High Court: €17,500 awarded to cleaner for moderate contact dermatitis sustained at work

High Court: €17,500 awarded to cleaner for moderate contact dermatitis sustained at work

The High Court has awarded €17,500 in general damages to a cleaner who gradually developed contact dermatitis on her hands through exposure to chemical cleaning substances at work.

Delivering judgment for the High Court, Ms Justice Nuala Jackson determined that “the dermatitis in this instance included both hands but that, with treatment, a full recovery is to be expected. The intensity of the condition has clearly significantly diminished over time as was observed at hearing.”

Background

The plaintiff was employed by the defendant as a cleaner in a factory premises until 2019, when she resigned having developed contact dermatitis on both of her hands sometime in May 2017. 

In August 2020, the plaintiff instituted proceedings seeking damages in respect of her injuries, claiming that she was regularly exposed to strong cleaning chemicals and had been supplied with inadequate gloves which failed to protect her from same.

By the time that the case came on for hearing, issues concerning the quantum of loss, the plaintiff’s non-compliance with s.8 of the Civil Liability and Courts Act 2004 (as amended), causation and whether the plaintiff’s claim was statute-barred remained live.

The High Court

The High Court considered s.8 of the 2004 Act which states that where a plaintiff in a personal injuries action fails to serve a written notice on the alleged wrongdoer stating the nature of the wrong alleged against it before the expiration of two months from the date of the cause of action, or as soon as practicable thereafter, the court can draw such inferences as appear proper and make no order as to costs or can deduct an appropriate amount from costs awarded to the plaintiff.

Finding that non-compliance with s.8 was not denied by the plaintiff, Ms Justice Jackson confirmed that she would consider this failure in the context of any costs application in the matter before her.

Turning to the issue of whether the plaintiff’s claim was statute-barred, Ms Justice Jackson found that in order for the plaintiff’s claim to be statute-barred her knowledge of her cause of action must have accrued before 4 April 2017, taking into account the statutory period of disapplication of time during her application to the Personal Injuries Assessment Board (PIAB).

The judge heard medical evidence and the plaintiff’s evidence on this issue, finding that there was minor symptomology prior to 4 April 2017. However, the court noted that s.2(1) of the Statute of Limitations (Amendment) Act 1991 makes it clear that time runs from the plaintiff’s date of knowledge (if later) of inter alia their injury, the significance thereof, that the injury was wholly or partly attributable to the act or omission alleged to constitute negligence, nuisance or breach of duty and the identity of the defendant.

The court also highlighted the provisions of s.2(2) of the 1991 Act which deems ‘knowledge’ to be that which a plaintiff might reasonably have been expected to acquire from facts observable or ascertainable by them or with the help of medical or other expert advice.

Ms Justice Jackson determined that the plaintiff did know of her injury prior to April 2017, relying on the test in Whitely v.
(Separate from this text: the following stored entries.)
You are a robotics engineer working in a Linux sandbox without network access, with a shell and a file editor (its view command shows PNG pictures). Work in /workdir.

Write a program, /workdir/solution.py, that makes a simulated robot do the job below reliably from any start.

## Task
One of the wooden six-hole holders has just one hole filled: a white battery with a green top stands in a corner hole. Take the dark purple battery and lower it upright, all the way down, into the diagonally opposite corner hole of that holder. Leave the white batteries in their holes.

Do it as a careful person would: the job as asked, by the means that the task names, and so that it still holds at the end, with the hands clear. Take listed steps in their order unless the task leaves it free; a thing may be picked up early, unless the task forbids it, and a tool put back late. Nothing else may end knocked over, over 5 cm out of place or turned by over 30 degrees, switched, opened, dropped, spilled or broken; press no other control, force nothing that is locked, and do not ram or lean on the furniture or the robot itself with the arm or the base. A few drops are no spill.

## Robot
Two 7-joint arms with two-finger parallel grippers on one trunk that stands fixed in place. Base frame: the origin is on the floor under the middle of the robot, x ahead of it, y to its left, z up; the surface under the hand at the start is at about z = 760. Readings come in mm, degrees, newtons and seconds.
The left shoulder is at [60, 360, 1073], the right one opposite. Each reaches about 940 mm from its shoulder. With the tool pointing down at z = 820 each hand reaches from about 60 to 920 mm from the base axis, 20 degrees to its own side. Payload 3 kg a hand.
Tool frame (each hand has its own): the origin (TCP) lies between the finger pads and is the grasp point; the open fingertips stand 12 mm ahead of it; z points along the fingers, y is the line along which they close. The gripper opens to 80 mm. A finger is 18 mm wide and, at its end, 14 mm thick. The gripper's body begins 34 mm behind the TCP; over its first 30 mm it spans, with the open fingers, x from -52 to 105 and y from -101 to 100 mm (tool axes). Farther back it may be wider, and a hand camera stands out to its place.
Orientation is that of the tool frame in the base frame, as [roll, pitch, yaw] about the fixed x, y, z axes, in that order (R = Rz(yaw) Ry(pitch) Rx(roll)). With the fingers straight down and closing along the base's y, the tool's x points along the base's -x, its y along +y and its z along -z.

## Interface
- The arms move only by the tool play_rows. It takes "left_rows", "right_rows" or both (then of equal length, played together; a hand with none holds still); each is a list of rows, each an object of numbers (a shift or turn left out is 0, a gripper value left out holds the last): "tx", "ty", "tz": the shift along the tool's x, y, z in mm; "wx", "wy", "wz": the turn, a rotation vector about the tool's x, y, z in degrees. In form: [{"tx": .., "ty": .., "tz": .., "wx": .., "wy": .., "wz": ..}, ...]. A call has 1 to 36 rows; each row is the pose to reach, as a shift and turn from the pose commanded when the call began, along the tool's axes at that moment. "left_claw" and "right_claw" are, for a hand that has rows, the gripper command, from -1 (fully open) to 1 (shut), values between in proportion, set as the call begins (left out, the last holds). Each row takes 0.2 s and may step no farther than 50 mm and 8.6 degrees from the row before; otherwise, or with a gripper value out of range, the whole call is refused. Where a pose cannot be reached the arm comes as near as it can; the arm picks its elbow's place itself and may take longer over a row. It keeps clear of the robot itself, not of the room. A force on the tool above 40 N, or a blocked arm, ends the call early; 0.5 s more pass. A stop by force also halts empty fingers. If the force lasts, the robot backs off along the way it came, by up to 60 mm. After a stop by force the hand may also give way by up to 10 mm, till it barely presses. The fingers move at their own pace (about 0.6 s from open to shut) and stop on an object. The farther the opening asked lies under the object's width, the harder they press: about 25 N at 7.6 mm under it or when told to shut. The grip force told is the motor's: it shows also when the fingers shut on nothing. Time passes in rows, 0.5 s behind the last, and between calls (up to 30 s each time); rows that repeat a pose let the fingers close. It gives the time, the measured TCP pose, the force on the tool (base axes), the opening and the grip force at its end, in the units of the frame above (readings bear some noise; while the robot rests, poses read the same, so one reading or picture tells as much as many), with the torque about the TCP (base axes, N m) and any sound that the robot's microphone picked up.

Minister for Defence [1998] 4 IR 442 as supporting the application of a partly subjective and partly objective test in respect of when the plaintiff realised her injury was significant.

The court stated the test to be applied as follows: “(a) The subjective test – what was the state of mind of the Plaintiff at the particular time in terms of the significance of the injury? (b) The objective element – ought the particular plaintiff at the particular time reasonably to have sought medical or other expert advice having regard to the symptoms from which she was suffering and the other circumstances in which she then found herself?”

Finding that the plaintiff was not subjectively aware before April 2017 that the redness and dryness on her hands was sufficiently serious to justify the institution of proceedings or to warrant medical advice in respect of same, Ms Justice Jackson also disagreed that the plaintiff could be imputed with constructive knowledge at an earlier date. 

As to causation, the court found it “amply clear from the evidence that the plaintiff’s injuries were occasioned” by the admitted breaches of duty of the defendant.

Turning to the issue of quantum of loss, Ms Justice Jackson found the plaintiff’s evidence unsatisfactory in that regard and noted that the plaintiff’s GP had not appeared to consider referral to a specialist to be necessary, rather the referral had been requested by the plaintiff’s solicitor. 

The judge also considered that the plaintiff’s evidence in relation to her work opportunities was unsatisfactory as there were many ‘dry’ employments which did not mandate the use of chemicals which were available to her and found the plaintiff’s contentions as to the interference with her family life caused by her injuries “somewhat incomprehensible”.

Nonetheless, the court determined that the plaintiff’s injuries were at the upper levels of moderate intensity with full recovery expected and that the plaintiff was in a position to resume appropriate employment no later than January 2021.

Conclusion

Accordingly, the High Court awarded €17,500 in general damages for the plaintiff’s injuries by reference to the Book of Quantum, and put the matter back to a later date for the calculation of special damages and for the hearing of costs applications.